Someone to Love Read online



  When the cab stopped, Nigh was frowning. None of it made sense. They got out in front of a very modern building, all glass framed in steel, as cold as steel could be.

  “Charming,” Nigh said, but Jace didn’t answer her. His face was set in a rigid mask that she couldn’t read.

  A man wearing a loose suit—to hide his gun? Nigh wondered—met them in the lobby and took them up in an elevator that had only two buttons on the panel: lobby and penthouse.

  They said nothing as they rode up. The apartment was exactly as Nigh would have imagined it: all white marble with a few touches of color obviously put there by some overpriced designer who didn’t care about the people living there, just that the place would photograph well.

  They passed two more unsmiling men before entering a small, round room that seemed to jut out over London. A table was set for tea. The men left the room and for a moment Nigh and Jace stood in there alone.

  “Pretty dishes,” Nigh whispered, but Jace didn’t speak. His eyes were on the door on the other side of the room. Within a minute, it opened and in walked a man who was only forty, but he looked fifty. His face was haggard, as though everything he’d ever done in his life was etched there. There were huge bags under his eyes. His clothes were as Carol had described them: shiny. They were expensive and made for his heavy-set body, but there was something about them that looked cheap. The man maketh the clothes, Nigh thought.

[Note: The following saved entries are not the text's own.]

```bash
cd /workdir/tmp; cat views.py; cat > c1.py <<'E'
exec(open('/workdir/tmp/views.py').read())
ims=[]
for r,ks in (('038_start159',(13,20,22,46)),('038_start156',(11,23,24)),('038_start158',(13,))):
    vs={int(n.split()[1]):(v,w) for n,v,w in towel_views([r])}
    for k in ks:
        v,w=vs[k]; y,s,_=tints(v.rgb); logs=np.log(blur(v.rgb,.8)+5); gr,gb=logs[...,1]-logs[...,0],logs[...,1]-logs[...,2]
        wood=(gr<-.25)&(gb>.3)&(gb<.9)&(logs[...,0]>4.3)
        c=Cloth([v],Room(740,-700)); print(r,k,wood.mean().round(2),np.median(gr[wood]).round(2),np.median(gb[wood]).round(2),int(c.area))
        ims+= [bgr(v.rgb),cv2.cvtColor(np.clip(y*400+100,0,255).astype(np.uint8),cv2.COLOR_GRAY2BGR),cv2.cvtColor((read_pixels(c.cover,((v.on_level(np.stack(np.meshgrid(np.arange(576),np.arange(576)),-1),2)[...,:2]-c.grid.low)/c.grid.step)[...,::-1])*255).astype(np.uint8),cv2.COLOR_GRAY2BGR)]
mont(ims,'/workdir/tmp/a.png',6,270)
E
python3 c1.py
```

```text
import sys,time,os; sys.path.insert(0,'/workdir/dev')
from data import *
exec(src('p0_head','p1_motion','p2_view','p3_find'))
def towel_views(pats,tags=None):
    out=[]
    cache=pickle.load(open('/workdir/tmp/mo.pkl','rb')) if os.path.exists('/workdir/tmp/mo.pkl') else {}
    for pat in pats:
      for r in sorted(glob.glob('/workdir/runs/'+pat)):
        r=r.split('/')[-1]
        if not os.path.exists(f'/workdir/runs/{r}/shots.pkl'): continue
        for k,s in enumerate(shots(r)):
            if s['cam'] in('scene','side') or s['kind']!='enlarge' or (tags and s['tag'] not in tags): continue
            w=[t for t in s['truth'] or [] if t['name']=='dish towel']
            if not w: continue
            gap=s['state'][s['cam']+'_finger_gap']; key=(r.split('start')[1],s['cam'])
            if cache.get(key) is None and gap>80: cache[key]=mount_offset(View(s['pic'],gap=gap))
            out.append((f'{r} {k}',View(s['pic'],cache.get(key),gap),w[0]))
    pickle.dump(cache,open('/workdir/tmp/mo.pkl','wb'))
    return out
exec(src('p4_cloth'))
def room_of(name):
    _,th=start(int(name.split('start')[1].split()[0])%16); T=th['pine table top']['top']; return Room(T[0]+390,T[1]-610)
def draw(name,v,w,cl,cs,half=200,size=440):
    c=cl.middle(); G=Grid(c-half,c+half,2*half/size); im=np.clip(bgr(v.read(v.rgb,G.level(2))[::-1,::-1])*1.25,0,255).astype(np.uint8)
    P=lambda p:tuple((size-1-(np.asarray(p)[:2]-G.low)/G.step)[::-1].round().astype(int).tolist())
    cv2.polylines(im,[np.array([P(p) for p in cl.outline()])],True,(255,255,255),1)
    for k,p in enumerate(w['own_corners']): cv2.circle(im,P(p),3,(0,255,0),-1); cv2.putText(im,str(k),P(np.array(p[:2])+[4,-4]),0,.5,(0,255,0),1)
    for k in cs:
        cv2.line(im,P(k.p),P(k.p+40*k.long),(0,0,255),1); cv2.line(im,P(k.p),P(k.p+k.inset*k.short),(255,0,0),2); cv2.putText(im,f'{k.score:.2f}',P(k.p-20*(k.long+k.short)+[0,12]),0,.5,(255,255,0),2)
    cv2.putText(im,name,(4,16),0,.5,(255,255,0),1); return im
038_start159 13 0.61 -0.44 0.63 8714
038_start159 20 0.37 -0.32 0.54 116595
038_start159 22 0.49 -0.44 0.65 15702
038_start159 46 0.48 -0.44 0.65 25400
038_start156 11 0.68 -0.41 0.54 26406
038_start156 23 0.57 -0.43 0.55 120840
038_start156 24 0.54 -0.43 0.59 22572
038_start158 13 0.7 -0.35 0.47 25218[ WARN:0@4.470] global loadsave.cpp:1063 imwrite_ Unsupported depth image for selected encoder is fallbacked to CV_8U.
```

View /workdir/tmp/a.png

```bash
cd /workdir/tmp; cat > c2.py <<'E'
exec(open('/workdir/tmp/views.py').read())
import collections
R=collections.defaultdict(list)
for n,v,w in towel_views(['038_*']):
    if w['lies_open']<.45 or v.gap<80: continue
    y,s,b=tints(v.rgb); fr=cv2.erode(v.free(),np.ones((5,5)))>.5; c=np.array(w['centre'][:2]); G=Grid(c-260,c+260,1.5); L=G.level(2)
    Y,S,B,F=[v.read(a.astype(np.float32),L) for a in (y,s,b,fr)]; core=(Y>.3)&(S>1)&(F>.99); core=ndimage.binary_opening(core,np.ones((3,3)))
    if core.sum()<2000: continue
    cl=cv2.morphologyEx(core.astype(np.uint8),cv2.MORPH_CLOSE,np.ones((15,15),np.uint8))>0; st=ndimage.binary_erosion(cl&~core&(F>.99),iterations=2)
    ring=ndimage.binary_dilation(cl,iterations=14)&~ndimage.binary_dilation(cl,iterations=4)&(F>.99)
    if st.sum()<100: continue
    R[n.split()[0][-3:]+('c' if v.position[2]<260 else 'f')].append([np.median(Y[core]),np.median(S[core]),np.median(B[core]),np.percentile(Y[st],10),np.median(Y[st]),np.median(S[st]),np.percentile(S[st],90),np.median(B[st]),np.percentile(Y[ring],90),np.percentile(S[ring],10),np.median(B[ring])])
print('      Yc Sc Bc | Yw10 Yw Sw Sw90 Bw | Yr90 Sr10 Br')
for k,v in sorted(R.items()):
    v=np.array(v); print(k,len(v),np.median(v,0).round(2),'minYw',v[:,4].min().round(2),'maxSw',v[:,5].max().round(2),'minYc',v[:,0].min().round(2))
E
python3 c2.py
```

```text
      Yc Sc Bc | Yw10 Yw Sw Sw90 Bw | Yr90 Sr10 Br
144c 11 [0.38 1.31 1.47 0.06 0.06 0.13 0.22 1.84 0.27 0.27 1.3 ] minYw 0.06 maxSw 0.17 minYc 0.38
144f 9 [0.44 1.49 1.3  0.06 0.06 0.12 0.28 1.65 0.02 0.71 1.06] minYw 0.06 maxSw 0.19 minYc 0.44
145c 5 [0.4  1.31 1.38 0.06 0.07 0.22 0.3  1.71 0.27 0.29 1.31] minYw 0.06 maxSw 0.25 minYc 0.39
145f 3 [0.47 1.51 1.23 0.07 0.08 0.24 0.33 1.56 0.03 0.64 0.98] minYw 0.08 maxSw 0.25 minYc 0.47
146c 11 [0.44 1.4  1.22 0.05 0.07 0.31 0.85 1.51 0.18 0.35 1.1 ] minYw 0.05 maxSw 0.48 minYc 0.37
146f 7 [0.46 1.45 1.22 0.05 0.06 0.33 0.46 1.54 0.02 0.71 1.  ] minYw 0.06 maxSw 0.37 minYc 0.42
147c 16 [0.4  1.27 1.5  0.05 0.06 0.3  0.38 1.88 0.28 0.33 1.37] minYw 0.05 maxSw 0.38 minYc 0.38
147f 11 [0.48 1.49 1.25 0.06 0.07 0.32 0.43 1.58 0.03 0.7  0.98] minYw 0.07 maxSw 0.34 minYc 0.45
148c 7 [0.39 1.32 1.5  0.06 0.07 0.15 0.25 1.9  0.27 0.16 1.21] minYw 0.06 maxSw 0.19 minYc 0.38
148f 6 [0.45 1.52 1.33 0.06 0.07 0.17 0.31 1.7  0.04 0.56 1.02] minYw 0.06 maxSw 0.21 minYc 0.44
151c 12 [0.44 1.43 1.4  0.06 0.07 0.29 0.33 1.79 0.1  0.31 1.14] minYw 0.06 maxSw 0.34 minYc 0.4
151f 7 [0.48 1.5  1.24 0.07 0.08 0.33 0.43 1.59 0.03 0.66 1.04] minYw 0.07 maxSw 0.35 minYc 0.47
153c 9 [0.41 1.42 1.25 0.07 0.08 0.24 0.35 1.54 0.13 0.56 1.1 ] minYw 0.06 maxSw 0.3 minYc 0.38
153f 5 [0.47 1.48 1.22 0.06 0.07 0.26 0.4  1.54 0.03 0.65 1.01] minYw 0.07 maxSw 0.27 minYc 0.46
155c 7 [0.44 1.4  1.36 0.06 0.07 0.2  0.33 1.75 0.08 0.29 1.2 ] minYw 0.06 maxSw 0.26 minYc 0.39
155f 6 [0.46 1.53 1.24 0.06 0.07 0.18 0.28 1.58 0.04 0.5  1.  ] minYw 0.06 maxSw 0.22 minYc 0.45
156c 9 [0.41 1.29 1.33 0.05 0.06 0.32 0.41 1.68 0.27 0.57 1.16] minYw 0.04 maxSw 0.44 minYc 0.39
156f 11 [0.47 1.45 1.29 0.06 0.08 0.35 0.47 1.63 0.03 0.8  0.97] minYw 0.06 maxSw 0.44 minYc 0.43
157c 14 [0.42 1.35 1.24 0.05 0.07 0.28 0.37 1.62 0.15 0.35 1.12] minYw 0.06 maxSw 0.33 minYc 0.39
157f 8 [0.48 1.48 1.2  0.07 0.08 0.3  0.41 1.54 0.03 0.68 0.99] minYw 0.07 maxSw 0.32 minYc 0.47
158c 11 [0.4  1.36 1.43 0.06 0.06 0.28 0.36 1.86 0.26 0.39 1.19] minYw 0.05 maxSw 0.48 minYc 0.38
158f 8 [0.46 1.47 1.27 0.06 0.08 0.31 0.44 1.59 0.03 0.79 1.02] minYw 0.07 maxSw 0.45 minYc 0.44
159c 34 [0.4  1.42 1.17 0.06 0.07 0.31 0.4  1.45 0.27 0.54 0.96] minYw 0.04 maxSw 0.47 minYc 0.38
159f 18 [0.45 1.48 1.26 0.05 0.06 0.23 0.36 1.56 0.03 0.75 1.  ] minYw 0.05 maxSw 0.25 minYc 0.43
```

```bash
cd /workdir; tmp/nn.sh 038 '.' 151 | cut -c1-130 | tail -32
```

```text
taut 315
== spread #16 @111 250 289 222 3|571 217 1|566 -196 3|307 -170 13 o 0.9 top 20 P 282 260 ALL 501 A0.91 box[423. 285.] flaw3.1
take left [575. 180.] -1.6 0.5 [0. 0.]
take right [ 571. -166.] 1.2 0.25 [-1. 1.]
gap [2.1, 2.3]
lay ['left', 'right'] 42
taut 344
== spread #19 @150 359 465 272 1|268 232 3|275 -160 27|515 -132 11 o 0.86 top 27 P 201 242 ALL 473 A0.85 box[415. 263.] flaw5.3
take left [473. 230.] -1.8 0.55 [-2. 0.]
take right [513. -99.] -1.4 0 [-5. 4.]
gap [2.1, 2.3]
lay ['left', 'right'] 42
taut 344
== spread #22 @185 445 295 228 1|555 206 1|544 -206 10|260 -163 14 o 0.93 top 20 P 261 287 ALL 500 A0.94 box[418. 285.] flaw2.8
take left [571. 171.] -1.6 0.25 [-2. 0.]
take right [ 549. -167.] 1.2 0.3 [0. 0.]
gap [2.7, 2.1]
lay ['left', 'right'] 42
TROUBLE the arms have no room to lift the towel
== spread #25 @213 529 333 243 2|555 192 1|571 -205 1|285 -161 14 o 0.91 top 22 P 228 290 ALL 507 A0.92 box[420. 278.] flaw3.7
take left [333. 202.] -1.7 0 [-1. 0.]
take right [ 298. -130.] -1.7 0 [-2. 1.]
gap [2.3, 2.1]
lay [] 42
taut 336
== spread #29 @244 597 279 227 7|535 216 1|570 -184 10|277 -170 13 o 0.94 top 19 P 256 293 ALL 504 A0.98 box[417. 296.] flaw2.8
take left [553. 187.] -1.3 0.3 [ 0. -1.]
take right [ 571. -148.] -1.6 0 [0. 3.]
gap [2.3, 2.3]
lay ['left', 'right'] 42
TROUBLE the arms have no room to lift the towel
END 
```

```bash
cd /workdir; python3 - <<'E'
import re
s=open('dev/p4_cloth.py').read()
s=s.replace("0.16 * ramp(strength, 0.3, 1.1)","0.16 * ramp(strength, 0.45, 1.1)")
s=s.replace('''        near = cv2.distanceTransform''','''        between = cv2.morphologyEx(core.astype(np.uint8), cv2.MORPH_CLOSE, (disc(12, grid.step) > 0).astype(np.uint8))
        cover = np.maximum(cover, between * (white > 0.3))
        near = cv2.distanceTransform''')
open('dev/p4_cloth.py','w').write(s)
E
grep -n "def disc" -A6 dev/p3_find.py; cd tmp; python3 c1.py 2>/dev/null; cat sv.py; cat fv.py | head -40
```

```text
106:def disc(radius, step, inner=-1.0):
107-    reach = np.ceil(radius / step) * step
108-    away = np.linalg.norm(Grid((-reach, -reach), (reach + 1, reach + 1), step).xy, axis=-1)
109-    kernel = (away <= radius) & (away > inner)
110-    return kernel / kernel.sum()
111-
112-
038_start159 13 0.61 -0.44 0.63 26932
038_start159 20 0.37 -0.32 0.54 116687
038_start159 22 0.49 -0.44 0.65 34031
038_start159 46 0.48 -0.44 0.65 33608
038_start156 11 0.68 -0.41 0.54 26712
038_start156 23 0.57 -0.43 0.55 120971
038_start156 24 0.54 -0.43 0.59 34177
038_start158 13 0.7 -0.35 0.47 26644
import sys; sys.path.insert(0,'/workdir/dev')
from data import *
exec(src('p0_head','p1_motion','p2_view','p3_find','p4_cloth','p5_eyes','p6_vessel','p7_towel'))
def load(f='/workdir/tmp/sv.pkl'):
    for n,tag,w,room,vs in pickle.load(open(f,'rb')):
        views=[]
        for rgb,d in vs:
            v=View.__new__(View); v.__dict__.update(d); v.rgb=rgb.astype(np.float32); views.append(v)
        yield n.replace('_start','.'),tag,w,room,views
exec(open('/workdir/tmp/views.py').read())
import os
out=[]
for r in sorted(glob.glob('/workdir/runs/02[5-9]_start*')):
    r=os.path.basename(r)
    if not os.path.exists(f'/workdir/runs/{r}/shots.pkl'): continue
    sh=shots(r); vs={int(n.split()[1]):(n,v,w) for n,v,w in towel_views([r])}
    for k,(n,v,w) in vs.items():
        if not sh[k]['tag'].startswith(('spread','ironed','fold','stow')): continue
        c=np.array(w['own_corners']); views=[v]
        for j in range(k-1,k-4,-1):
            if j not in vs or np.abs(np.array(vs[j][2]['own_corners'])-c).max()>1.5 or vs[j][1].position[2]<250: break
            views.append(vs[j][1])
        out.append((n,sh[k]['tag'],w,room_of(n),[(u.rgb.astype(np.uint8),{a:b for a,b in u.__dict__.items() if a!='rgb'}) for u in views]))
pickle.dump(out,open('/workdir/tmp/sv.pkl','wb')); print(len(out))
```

  Graciously, he motioned to the chairs and told them to sit down. His voice was gruff but polite.

  “Shall I pour?” Nigh asked. Jace had sat down, but his spine was rigid.

  “So you’re the bloke Stacy was plannin’ to marry,” Tony Vine said, looking Jace up and down. “And now you want to talk about her.”

  “I want to hear what you have to say,” Jace said, and there was so much anger and hostility in his voice that Nigh wanted to kick him under the table.

  “Tea, Mr. Vine?” she asked loudly.

  “Tony, please,” he said, smiling as he took the tea, and for a moment she could see the charm that this man had once exuded. He wasn’t handsome, but there was something interesting about him. But then, power was an aphrodisiac, wasn’t it?

  “All right,” Tony said, “I’ll tell you about that night. I owe that to Stacy. But I’ll tell you right away that it wasn’t my fault that she killed herself. I had nothing to do with it.” He glanced at Jace’s expressionless face, then back at Nigh. “The last time I saw her, it was the worst time in my life.”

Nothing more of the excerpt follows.